01/13/22 em Para ler, Para ver

Cavalcantes e cavalgados

Um ditado antigo e preconceituoso dizia que em Pernambuco se você não é Cavalcante você é cavalgado. É certamente antigo, mas ainda é válido. E é preconceituoso com os pernambucanos, por aplicar exclusivamente a eles uma relação de poder e submissão que é brasileira, profundamente brasileira, tão brasileira que está enraizada até os quintos dos infernos.

Lembrei-me deste ditado quando li a notícia sobre o menino que morreu ao cair de um prédio. O menino estava sob o cuidado da patroa da mãe dele, que havia saído para passear com o cachorro da patroa. O menino foi até uma sacada de serviço no prédio, subiu em um equipamento de ar condicionado e caiu do nono andar. Morreu.

Este texto tem um lado. Evitei escrever no exato momento em que li a notícia. Mas faz três horas que não paro de pensar na iniquidade do que aconteceu. Estou do lado da mãe que perdeu o filho. Do lado dos cavalgados.

Em 2008 eu trabalhei em Recife, morando dois meses num hotel em Boa Viagem, com vindas quinzenais a São Paulo. A cada pouso em Recife, chamavam a atenção duas imensas torres sendo construídas no fim da cidade, ou no começo, junto ao mar, junto ao cais. Voltei inúmeras vezes à cidade e sempre reparava nos dois prédios que os recifenses apelidaram de Torres Gêmeas – foi num destes prédios que o inominável aconteceu. Não é ironia da história os habitantes da Veneza Americana usarem o nome dos prédios que foram derrubados em Nova York, é apenas mais uma das incontáveis manifestações de colonização cultural da qual padecemos nós, os brasileiros. Estes prédios estão no coração de um projeto de revitalização do antigo porto da cidade. Como todos os bons projetos de revitalização urbana brasileiros, a elite decide o que fazer e a ralé que rale para por de pé. Não preciso nomear de gentrificação, me basta lembrar dos Cavalcantes e dos cavalgados, minha pátria é minha língua.

Câmeras de segurança no prédio mostram o menino entrando no elevador e a patroa da mãe dele segurando a porta com uma mão. Com a outra, segurava um telefone junto à orelha. Em seguida, o menino sai do elevador para depois retornar. A patroa volta para a porta, segura a porta, o menino aperta alguns botões, a patroa aperta o botão da cobertura, a porta se fecha, o elevador sobe, a porta se abre, o menino não se movimenta, a porta se fecha, o elevador sobre, a porta se abre, o menino sai, abre uma porta lateral já no saguão, o menino passa pela porta, a porta se fecha atrás dele. Esta é e será a última imagem do menino Miguel Otávio Santana da Silva, cinco anos de idade, em movimento, vivo.

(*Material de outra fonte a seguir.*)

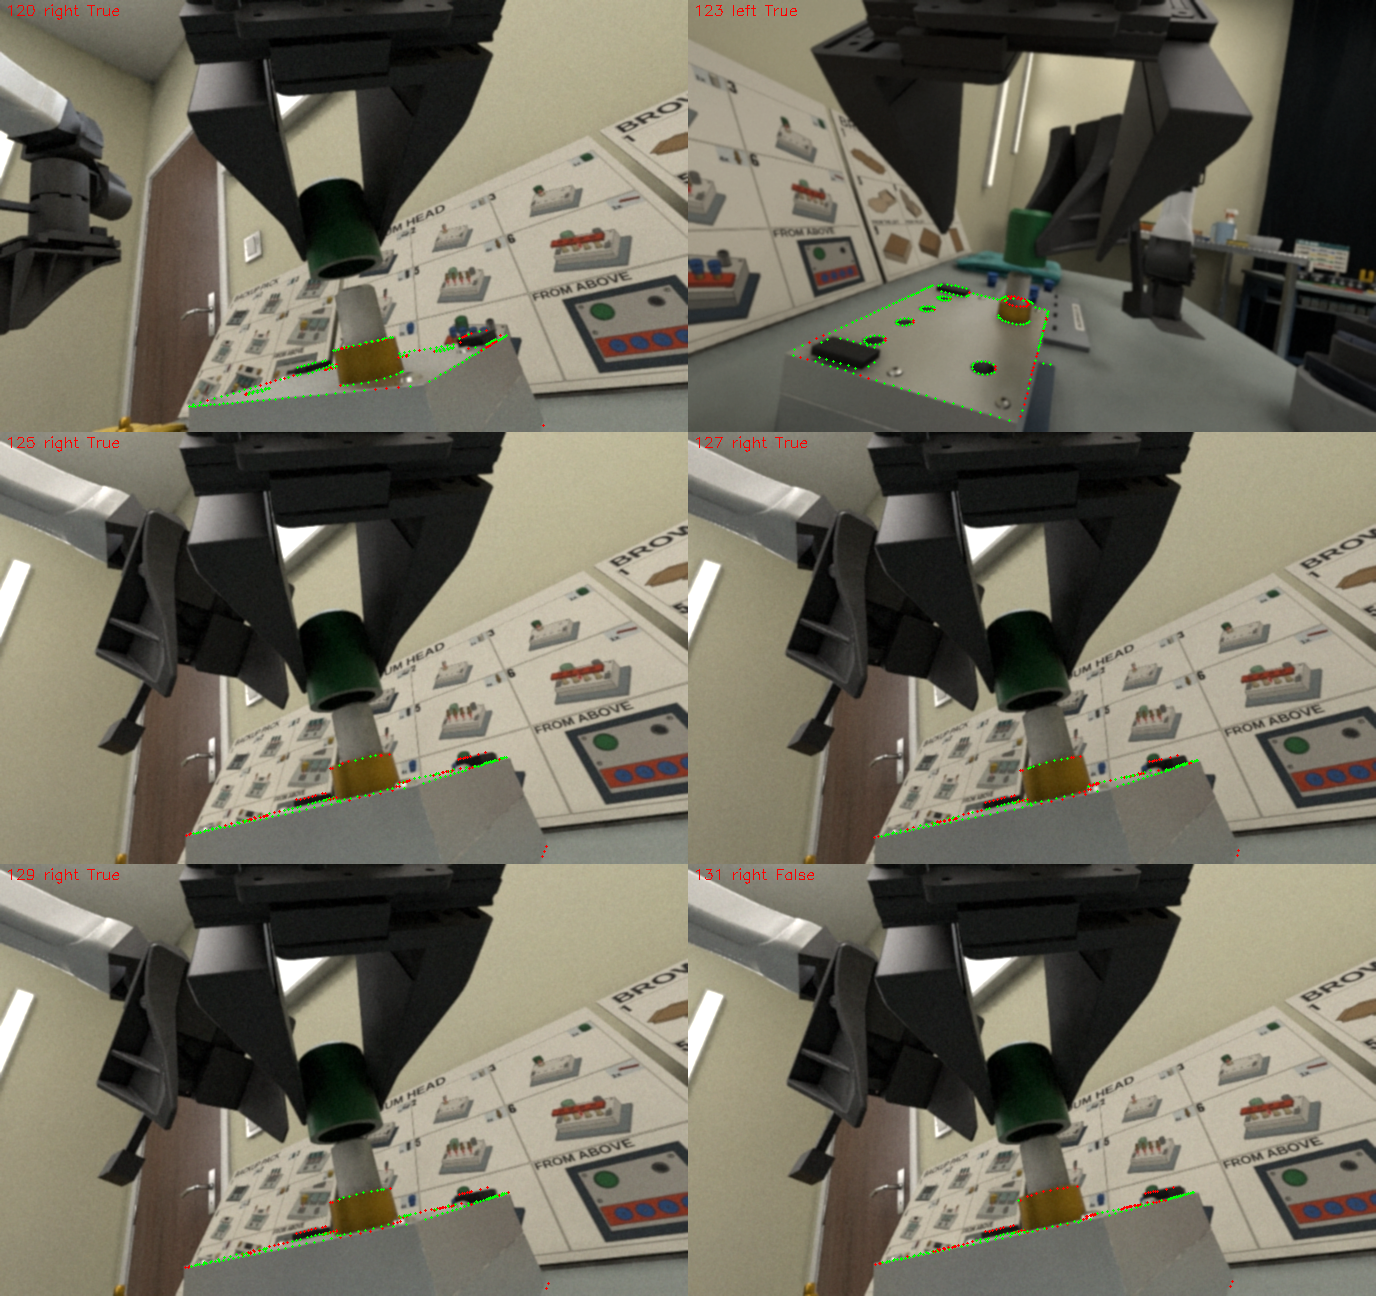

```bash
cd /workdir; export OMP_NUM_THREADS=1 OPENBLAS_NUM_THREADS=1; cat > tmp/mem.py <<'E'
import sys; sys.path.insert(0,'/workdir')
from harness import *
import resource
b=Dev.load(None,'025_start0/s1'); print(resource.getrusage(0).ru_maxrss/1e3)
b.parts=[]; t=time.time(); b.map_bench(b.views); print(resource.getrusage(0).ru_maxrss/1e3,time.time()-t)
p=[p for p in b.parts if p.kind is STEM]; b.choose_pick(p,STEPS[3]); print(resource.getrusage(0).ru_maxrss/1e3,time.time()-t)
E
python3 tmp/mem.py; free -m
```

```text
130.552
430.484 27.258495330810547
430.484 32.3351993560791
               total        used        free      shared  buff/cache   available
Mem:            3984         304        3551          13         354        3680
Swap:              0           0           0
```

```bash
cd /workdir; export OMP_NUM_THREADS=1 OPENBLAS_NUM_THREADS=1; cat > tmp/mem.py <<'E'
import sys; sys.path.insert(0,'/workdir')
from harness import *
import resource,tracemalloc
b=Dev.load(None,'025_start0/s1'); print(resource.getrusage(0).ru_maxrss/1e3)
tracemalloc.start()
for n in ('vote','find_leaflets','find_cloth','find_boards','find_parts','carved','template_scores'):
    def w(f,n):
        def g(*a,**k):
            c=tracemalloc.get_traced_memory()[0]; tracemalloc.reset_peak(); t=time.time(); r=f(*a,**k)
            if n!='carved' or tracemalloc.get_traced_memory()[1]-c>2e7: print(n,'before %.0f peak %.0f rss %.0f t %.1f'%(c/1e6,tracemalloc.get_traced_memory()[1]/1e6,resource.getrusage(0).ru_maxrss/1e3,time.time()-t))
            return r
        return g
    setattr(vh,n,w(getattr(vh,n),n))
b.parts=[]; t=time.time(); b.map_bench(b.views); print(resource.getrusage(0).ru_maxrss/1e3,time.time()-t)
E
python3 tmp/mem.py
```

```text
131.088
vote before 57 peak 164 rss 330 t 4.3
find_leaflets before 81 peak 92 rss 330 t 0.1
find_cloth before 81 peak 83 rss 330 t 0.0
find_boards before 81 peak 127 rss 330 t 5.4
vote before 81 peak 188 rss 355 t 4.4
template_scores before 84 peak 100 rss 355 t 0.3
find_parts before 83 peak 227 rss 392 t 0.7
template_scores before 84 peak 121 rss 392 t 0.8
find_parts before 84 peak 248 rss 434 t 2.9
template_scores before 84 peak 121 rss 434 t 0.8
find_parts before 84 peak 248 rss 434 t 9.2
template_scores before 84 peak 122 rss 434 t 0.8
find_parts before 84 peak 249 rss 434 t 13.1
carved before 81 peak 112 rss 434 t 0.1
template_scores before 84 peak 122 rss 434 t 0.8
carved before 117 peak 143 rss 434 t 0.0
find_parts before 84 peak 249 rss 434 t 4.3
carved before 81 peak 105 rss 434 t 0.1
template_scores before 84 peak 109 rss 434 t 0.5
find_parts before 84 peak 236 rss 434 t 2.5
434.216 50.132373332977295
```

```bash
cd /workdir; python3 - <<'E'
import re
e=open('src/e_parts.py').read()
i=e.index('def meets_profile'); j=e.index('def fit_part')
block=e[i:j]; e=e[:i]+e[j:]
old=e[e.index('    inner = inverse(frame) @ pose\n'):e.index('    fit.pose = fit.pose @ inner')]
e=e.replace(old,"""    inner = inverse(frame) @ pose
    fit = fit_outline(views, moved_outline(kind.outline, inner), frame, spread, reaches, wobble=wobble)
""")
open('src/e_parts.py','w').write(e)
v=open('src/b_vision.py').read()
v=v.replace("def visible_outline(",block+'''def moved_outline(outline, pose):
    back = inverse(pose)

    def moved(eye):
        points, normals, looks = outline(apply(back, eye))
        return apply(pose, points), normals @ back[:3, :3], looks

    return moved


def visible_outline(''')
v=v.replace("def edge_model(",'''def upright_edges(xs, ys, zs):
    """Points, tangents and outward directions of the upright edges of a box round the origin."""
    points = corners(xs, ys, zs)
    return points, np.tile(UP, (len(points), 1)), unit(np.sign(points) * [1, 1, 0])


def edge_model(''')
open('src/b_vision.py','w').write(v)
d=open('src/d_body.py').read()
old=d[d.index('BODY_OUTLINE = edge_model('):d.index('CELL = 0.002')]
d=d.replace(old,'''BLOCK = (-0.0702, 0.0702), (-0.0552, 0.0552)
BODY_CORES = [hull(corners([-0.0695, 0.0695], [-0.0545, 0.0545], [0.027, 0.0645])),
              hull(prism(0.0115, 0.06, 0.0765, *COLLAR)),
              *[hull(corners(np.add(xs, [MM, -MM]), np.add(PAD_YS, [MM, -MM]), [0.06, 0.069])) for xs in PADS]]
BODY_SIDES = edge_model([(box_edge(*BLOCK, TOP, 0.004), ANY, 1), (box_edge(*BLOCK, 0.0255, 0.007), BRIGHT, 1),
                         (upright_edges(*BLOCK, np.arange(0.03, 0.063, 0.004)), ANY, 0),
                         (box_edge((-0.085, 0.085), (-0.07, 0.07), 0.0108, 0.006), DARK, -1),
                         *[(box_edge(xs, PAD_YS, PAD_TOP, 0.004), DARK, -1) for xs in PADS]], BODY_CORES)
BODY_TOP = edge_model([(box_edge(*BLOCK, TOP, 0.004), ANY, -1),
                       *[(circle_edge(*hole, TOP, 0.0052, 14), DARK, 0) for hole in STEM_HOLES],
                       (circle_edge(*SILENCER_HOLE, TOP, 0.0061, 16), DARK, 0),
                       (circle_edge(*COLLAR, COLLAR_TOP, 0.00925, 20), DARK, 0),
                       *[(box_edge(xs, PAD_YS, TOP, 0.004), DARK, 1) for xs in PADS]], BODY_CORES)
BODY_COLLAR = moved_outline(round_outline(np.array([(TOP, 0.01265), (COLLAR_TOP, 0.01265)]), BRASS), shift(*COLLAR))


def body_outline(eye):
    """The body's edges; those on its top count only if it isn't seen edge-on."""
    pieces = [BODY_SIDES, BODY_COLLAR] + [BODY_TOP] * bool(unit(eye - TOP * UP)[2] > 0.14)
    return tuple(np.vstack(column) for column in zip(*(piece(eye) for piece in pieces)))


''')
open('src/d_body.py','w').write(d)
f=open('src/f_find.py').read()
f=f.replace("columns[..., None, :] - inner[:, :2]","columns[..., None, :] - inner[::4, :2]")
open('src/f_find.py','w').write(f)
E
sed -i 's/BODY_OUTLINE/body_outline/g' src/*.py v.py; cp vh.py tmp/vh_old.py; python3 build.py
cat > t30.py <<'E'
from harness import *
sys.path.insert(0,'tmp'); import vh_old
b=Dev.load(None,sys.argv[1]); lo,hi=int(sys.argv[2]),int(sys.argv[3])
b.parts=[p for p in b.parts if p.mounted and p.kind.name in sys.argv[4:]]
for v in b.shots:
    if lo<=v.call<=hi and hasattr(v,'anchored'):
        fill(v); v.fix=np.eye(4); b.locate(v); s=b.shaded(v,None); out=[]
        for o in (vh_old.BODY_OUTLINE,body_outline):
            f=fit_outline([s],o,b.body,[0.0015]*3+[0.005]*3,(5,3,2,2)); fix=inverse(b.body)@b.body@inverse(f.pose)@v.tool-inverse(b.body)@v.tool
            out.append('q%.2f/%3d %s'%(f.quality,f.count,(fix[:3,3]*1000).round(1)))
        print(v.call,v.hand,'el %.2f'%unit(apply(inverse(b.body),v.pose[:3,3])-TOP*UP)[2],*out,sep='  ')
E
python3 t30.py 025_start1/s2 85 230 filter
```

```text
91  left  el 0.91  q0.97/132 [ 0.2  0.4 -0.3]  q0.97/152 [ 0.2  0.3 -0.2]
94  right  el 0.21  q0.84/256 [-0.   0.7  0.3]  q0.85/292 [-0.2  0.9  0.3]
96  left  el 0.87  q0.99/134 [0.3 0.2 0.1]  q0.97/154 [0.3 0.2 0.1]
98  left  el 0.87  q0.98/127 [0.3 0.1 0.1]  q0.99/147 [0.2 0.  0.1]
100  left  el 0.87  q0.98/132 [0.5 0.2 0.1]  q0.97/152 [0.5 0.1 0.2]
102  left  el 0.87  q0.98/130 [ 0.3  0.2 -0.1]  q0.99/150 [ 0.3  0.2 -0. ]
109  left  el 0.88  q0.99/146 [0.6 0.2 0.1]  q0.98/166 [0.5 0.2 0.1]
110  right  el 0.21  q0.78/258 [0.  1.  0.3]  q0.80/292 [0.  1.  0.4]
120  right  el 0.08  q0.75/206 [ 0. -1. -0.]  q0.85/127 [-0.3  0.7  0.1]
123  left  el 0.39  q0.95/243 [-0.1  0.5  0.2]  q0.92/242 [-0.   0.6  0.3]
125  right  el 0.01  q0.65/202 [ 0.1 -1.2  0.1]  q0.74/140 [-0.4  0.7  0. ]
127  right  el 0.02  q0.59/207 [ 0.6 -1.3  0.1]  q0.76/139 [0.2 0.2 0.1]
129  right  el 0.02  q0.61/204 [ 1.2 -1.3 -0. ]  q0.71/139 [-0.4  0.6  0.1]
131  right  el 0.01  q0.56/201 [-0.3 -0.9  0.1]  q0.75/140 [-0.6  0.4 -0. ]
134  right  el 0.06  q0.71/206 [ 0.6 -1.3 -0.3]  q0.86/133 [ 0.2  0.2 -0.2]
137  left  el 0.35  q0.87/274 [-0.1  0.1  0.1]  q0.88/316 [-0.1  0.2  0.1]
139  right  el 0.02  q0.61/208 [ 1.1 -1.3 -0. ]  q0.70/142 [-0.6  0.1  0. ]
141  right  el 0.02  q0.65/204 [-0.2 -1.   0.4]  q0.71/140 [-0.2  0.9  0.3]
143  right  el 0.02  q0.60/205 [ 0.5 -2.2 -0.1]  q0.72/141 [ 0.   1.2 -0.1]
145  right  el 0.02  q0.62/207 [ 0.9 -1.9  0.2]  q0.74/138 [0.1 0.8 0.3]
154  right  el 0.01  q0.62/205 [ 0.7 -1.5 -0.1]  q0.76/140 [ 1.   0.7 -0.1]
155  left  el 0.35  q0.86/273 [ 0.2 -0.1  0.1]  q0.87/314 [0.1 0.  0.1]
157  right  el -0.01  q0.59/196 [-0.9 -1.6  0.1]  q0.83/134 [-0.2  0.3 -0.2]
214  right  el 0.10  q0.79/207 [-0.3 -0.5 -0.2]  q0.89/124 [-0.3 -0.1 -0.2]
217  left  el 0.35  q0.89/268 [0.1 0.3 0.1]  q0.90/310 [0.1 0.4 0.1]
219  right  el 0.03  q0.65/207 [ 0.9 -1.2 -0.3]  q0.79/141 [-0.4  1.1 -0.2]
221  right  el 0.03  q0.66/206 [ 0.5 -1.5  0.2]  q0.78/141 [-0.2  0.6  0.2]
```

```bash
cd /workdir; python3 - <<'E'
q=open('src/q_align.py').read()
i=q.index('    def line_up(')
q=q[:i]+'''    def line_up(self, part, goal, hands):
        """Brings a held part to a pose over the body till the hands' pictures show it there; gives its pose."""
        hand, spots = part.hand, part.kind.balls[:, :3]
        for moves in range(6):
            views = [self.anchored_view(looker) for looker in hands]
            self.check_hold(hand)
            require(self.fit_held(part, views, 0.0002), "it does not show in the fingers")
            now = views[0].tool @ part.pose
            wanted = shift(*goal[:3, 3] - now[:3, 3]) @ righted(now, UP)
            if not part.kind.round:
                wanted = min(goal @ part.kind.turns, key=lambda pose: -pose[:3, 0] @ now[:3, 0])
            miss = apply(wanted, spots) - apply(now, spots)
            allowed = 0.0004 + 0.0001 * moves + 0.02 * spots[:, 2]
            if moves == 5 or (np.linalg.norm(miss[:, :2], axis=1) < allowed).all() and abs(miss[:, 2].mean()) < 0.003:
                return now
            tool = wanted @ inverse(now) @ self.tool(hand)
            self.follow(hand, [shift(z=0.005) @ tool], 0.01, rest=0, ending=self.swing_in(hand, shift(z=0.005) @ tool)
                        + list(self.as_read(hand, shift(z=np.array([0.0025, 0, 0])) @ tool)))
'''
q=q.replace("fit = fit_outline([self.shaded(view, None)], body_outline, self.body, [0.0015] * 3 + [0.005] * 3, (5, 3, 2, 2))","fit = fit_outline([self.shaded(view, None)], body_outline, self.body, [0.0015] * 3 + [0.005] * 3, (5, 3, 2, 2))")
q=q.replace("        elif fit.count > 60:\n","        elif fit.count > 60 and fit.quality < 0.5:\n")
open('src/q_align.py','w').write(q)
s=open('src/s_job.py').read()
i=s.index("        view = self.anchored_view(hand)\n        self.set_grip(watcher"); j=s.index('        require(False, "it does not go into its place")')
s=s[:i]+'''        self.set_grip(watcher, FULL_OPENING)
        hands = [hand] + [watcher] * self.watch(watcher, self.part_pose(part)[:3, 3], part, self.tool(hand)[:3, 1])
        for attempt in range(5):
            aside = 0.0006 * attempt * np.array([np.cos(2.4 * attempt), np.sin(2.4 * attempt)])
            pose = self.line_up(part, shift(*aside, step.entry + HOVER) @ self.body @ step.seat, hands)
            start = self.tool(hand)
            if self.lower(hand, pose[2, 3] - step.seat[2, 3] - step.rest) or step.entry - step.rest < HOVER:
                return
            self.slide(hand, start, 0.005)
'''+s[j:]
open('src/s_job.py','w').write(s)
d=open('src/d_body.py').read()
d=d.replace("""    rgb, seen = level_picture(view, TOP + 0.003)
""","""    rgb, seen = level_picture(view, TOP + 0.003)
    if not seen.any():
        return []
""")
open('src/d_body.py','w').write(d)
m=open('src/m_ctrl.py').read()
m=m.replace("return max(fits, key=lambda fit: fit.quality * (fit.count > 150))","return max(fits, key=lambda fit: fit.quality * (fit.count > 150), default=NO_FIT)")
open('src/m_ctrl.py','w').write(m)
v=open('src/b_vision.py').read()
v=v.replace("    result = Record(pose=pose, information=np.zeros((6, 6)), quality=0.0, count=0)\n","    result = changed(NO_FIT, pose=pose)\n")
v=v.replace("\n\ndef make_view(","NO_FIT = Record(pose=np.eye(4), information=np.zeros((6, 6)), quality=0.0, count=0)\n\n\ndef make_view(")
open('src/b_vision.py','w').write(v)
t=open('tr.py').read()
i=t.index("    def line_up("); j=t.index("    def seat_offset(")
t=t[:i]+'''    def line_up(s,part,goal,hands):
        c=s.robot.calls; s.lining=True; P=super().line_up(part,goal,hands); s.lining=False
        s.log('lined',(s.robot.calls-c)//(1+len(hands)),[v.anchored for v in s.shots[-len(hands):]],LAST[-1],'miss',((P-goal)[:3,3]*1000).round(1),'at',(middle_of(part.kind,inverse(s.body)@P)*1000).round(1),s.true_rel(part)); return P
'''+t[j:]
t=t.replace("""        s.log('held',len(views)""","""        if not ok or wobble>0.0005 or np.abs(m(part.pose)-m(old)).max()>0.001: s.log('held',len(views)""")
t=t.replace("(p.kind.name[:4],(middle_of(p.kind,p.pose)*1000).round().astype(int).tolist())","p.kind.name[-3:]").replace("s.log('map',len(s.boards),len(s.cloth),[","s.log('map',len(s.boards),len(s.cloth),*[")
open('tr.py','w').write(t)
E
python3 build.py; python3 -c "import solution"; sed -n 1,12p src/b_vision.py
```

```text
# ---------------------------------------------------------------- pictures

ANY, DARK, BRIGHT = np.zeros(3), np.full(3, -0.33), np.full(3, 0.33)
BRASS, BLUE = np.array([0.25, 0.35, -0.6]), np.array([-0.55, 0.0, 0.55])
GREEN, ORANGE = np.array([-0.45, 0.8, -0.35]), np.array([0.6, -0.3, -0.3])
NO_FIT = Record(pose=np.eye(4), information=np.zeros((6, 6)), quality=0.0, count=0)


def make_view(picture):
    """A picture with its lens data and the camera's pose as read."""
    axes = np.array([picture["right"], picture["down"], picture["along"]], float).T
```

A patroa foi presa e deverá ser indiciada por homicídio culposo, segundo o Jornal do Comércio. Seu marido é prefeito de Tamandaré, cidade do litoral sul pernambucano. Ela se chama Sari Corte Real e foi solta sob pagamento de fiança.

Negligência. Descaso. Era o filho da empregada. A empregada é quase da família. A que horas ela volta? A empregada é preta, a patroa é branca. Cavalgados e Cavalcantes. Pois agora só me faltava ter que tomar conta do filho da minha empregada…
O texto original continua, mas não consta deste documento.